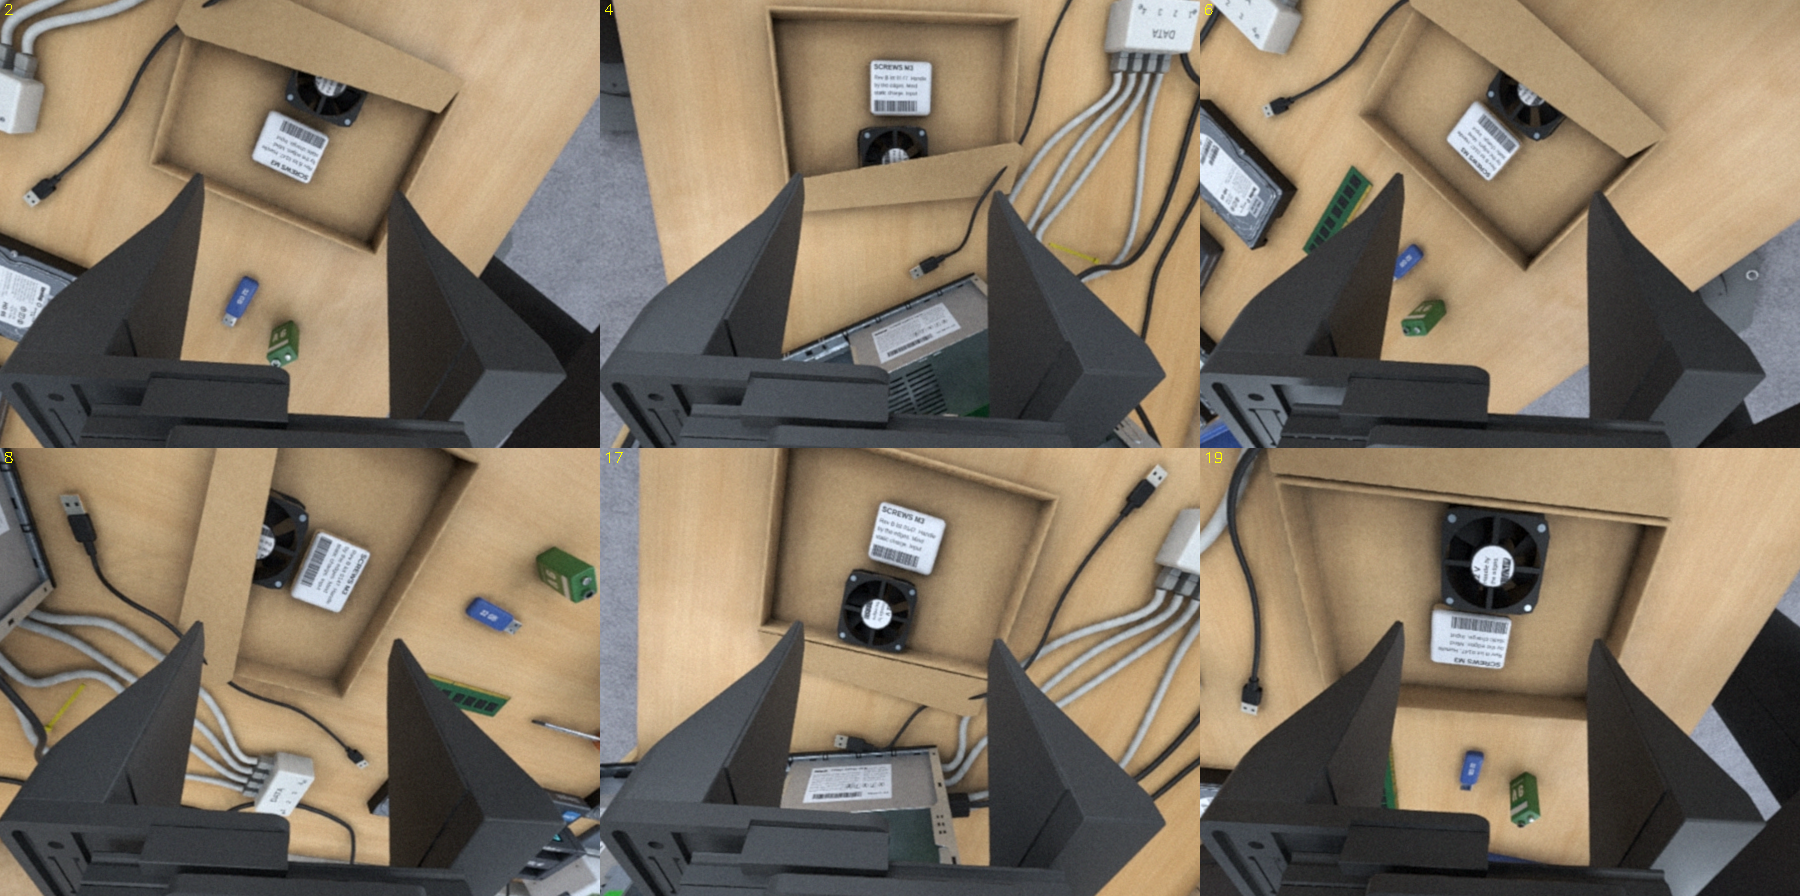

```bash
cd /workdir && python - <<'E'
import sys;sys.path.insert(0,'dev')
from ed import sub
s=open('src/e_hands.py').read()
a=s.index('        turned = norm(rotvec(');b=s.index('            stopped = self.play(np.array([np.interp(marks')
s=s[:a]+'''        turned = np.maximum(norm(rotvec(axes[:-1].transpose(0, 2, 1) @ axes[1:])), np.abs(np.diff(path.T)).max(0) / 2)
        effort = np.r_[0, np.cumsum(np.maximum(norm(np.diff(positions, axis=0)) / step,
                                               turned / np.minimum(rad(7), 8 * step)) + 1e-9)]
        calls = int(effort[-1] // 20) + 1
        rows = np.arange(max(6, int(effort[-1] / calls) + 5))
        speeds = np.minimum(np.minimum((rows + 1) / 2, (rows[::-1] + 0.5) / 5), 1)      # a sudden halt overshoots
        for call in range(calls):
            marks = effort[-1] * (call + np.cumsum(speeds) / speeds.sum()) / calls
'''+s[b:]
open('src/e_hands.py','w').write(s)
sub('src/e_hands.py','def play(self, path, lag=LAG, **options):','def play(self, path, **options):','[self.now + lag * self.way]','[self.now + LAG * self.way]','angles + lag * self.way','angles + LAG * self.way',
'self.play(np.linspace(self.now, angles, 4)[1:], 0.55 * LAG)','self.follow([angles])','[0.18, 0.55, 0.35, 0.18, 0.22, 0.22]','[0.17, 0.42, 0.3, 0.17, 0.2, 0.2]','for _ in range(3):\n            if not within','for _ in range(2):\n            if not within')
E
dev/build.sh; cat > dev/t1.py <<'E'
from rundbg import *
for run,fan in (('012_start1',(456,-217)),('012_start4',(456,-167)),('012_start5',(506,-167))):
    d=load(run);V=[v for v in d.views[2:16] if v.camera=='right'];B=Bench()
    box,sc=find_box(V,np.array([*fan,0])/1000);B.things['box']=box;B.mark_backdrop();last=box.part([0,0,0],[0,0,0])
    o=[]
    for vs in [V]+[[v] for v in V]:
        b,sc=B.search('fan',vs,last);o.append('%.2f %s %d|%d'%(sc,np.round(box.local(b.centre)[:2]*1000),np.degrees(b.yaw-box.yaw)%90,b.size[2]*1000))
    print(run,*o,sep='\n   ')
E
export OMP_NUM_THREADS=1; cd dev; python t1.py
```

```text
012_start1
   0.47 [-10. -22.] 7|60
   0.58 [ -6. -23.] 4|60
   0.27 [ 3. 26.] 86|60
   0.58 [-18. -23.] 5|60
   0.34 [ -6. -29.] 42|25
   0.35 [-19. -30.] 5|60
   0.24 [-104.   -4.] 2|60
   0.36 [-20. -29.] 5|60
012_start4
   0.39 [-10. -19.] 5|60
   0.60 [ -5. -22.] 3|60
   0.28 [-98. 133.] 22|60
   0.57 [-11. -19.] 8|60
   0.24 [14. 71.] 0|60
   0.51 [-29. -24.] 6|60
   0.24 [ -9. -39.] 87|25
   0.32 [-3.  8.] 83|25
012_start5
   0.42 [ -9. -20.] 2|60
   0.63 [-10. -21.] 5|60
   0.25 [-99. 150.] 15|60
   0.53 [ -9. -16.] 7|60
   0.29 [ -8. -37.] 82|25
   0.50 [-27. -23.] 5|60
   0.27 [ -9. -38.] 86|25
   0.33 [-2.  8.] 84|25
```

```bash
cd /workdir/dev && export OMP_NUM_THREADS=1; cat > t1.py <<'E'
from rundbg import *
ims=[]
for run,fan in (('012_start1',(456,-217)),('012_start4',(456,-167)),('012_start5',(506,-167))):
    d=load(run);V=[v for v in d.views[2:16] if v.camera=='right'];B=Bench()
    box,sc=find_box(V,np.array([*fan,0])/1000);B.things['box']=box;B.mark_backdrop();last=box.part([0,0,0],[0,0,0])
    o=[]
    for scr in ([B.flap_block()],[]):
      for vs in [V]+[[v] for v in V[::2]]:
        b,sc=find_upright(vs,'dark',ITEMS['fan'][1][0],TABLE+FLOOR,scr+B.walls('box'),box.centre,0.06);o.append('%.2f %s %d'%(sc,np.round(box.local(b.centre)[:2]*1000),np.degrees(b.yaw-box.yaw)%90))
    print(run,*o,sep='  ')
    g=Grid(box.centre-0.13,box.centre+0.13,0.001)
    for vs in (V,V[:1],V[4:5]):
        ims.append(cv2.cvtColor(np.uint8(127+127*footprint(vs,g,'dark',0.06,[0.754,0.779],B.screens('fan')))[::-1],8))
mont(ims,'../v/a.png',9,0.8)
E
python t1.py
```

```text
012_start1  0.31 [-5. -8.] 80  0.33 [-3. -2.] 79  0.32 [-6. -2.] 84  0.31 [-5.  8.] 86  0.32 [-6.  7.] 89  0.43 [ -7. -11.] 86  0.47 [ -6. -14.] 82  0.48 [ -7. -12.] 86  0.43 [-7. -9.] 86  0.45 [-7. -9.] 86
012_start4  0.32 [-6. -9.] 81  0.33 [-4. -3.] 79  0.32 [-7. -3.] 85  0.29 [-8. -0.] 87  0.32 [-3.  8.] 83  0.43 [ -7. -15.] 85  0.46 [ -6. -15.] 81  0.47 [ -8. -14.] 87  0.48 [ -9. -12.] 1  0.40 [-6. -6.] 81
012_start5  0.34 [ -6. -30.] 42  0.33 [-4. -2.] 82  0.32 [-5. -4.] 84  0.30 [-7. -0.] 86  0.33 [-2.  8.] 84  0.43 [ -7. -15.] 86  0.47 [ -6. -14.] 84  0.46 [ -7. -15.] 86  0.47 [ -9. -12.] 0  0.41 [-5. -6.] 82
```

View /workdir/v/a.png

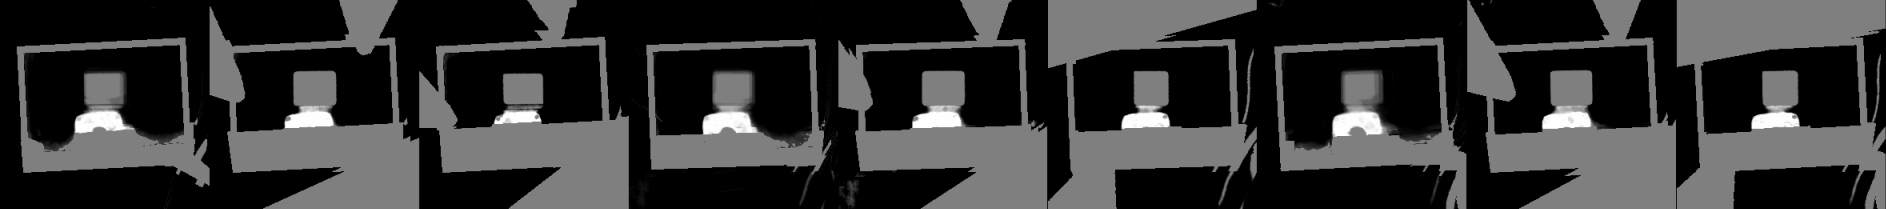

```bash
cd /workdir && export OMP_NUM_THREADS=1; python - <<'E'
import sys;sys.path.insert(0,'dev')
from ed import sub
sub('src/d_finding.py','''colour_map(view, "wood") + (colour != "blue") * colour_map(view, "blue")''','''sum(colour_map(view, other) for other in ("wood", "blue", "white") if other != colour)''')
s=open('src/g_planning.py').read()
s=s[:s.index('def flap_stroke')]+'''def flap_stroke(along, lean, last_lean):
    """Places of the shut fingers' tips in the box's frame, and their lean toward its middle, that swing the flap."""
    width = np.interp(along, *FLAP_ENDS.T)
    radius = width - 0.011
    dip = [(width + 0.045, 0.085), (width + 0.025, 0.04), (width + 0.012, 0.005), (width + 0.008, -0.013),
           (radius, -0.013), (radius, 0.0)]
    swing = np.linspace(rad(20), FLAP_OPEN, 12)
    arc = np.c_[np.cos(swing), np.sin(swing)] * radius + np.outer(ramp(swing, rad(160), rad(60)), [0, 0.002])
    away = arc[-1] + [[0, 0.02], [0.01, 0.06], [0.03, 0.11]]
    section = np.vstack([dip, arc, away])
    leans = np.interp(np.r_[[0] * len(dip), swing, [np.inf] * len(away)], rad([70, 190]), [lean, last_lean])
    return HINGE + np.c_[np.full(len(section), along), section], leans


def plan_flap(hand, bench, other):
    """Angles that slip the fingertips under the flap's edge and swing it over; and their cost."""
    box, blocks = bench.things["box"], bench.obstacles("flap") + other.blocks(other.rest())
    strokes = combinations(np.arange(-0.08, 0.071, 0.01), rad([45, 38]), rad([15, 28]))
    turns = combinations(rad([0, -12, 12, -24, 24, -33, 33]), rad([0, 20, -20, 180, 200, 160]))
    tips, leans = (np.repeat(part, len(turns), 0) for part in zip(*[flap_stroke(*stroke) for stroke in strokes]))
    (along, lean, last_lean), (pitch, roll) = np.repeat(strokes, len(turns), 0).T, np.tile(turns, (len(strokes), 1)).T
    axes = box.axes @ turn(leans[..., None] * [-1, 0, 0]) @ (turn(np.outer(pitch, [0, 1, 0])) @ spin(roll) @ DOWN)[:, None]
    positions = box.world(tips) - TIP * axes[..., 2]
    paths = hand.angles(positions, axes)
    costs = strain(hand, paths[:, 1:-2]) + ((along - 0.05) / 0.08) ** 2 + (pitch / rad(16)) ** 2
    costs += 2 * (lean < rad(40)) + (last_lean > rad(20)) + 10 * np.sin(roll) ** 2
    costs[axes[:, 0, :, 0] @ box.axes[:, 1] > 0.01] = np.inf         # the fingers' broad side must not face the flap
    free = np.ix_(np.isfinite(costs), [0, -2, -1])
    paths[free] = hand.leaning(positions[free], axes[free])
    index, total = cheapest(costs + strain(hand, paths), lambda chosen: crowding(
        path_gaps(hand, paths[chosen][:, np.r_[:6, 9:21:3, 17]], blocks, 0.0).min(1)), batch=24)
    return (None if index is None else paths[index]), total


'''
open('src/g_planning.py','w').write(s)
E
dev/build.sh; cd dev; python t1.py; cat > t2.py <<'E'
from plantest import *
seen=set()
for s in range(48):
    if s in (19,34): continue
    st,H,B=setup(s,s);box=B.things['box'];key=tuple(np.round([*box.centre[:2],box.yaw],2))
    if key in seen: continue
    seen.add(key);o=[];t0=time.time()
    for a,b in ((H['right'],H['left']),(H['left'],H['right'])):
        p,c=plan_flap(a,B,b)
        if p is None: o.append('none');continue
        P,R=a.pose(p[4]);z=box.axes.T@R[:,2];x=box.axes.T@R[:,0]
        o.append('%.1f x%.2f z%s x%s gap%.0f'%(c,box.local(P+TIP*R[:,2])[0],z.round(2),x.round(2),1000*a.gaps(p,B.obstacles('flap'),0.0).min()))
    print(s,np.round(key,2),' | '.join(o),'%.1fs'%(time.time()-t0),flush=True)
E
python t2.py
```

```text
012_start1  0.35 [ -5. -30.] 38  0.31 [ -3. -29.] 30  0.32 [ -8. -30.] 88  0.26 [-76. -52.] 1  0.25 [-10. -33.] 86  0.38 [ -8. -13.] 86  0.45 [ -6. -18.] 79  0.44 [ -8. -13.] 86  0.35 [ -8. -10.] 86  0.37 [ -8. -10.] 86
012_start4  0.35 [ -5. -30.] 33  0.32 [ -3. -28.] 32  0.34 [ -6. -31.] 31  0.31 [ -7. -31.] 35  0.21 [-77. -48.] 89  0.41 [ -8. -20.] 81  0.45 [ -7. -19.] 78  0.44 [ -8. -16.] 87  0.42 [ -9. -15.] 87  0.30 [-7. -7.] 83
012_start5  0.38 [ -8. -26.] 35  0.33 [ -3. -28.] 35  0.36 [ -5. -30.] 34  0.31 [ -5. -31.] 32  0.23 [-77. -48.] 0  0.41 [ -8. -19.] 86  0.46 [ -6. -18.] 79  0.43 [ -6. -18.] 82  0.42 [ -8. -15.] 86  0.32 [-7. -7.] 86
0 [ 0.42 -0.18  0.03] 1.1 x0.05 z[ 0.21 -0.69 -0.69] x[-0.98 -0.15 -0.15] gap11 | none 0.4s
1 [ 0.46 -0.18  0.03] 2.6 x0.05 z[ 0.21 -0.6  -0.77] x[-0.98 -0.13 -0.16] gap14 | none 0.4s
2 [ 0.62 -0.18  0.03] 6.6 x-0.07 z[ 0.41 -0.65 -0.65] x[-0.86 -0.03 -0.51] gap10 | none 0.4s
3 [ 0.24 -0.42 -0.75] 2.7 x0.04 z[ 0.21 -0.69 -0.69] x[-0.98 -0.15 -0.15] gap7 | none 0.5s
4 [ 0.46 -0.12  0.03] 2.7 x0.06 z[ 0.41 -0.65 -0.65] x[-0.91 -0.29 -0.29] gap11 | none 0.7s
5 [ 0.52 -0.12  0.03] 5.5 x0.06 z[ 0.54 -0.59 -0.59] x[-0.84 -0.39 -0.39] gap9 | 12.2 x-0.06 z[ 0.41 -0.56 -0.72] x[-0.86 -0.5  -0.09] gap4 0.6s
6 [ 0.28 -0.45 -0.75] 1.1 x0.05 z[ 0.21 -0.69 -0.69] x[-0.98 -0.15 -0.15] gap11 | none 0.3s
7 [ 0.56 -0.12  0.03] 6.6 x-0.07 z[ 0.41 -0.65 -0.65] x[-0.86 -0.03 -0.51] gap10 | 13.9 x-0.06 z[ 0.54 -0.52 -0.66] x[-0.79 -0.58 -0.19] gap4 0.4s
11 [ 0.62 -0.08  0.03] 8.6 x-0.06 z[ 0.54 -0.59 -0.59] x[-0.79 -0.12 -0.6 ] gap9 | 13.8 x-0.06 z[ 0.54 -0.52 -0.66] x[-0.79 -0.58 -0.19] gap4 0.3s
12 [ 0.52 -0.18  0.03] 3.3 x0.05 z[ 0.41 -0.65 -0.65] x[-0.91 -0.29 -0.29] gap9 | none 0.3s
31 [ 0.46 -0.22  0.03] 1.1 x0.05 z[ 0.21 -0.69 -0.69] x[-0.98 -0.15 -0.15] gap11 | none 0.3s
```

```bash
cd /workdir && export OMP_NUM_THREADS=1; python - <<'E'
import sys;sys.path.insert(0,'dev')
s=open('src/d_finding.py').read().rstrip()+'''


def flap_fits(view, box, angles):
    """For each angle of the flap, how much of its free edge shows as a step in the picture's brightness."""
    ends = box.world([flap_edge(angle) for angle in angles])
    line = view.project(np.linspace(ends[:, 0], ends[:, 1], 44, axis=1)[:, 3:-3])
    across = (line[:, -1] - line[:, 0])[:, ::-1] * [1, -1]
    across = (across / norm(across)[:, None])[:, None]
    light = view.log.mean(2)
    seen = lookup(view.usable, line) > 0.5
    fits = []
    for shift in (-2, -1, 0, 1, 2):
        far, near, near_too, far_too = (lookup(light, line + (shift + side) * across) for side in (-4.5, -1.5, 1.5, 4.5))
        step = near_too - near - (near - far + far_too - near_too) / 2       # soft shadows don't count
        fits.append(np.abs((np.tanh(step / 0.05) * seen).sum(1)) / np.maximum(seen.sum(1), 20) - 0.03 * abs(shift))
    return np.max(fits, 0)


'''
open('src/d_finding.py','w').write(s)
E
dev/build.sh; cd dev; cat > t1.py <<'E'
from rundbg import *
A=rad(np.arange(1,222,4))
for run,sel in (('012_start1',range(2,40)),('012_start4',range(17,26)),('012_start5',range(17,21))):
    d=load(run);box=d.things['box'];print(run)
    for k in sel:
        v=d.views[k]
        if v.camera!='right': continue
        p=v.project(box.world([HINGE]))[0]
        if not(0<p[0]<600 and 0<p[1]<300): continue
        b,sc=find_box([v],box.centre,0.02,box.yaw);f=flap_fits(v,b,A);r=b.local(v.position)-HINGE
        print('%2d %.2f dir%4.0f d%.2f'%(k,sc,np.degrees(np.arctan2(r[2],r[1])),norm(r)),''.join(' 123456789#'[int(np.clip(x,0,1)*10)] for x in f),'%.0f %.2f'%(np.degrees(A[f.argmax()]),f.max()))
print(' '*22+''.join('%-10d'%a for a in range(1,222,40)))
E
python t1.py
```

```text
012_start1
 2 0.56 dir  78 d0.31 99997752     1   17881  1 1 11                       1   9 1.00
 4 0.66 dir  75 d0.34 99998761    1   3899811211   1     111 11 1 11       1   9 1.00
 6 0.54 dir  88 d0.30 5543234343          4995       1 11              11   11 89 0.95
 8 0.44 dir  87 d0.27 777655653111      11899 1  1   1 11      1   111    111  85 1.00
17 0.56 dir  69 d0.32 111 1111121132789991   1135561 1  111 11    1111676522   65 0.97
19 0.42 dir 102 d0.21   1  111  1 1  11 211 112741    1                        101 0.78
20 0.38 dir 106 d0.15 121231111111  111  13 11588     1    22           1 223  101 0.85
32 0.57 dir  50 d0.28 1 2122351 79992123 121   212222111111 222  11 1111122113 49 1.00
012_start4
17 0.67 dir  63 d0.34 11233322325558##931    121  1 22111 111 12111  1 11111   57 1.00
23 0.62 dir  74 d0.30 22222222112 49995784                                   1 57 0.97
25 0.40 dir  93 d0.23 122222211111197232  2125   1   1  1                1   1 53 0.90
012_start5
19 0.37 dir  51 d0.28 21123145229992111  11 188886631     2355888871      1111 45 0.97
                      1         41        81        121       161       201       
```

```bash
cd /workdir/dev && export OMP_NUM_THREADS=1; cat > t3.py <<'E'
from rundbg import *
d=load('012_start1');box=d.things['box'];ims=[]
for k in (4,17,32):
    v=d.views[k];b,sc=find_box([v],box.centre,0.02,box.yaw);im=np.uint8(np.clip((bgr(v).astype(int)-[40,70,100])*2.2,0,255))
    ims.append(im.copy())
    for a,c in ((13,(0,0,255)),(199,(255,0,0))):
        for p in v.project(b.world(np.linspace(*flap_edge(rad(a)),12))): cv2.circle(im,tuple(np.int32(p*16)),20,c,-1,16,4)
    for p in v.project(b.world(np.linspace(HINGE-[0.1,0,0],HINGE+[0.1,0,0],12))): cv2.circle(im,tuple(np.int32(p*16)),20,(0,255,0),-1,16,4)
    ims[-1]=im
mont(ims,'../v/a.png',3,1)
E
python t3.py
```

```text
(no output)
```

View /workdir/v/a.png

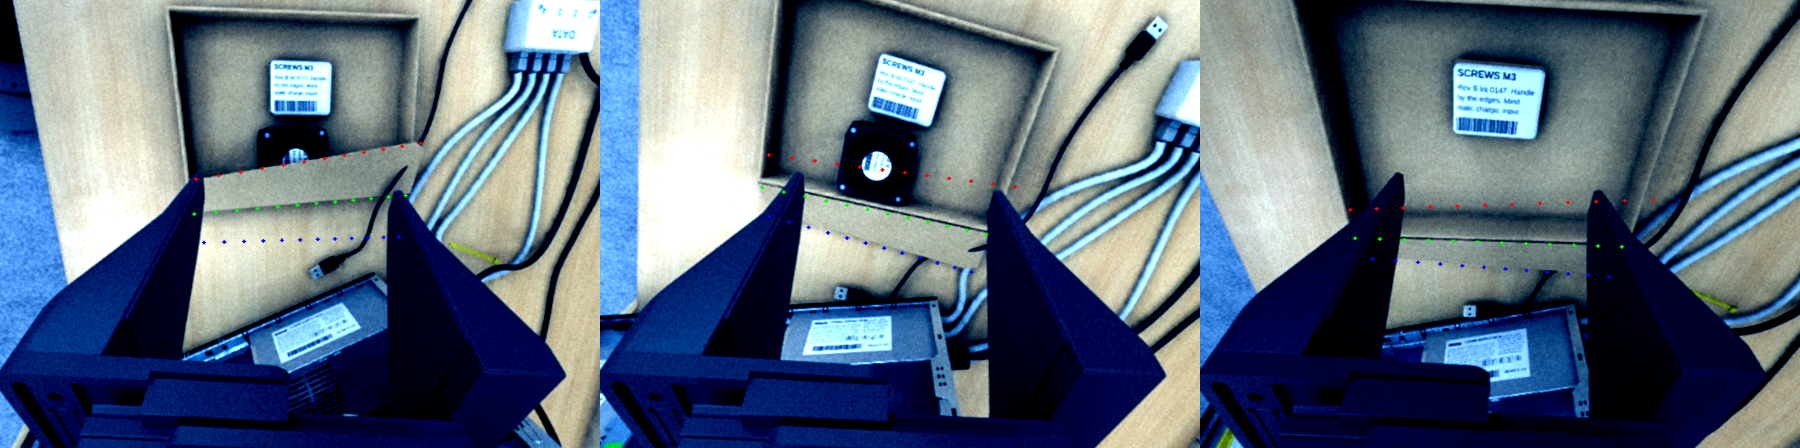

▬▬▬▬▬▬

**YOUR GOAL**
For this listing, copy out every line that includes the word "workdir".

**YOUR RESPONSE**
cd /workdir && python - <<'E'
cd /workdir/dev && export OMP_NUM_THREADS=1; cat > t1.py <<'E'
View /workdir/v/a.png
cd /workdir && export OMP_NUM_THREADS=1; python - <<'E'
cd /workdir && export OMP_NUM_THREADS=1; python - <<'E'
cd /workdir/dev && export OMP_NUM_THREADS=1; cat > t3.py <<'E'
View /workdir/v/a.png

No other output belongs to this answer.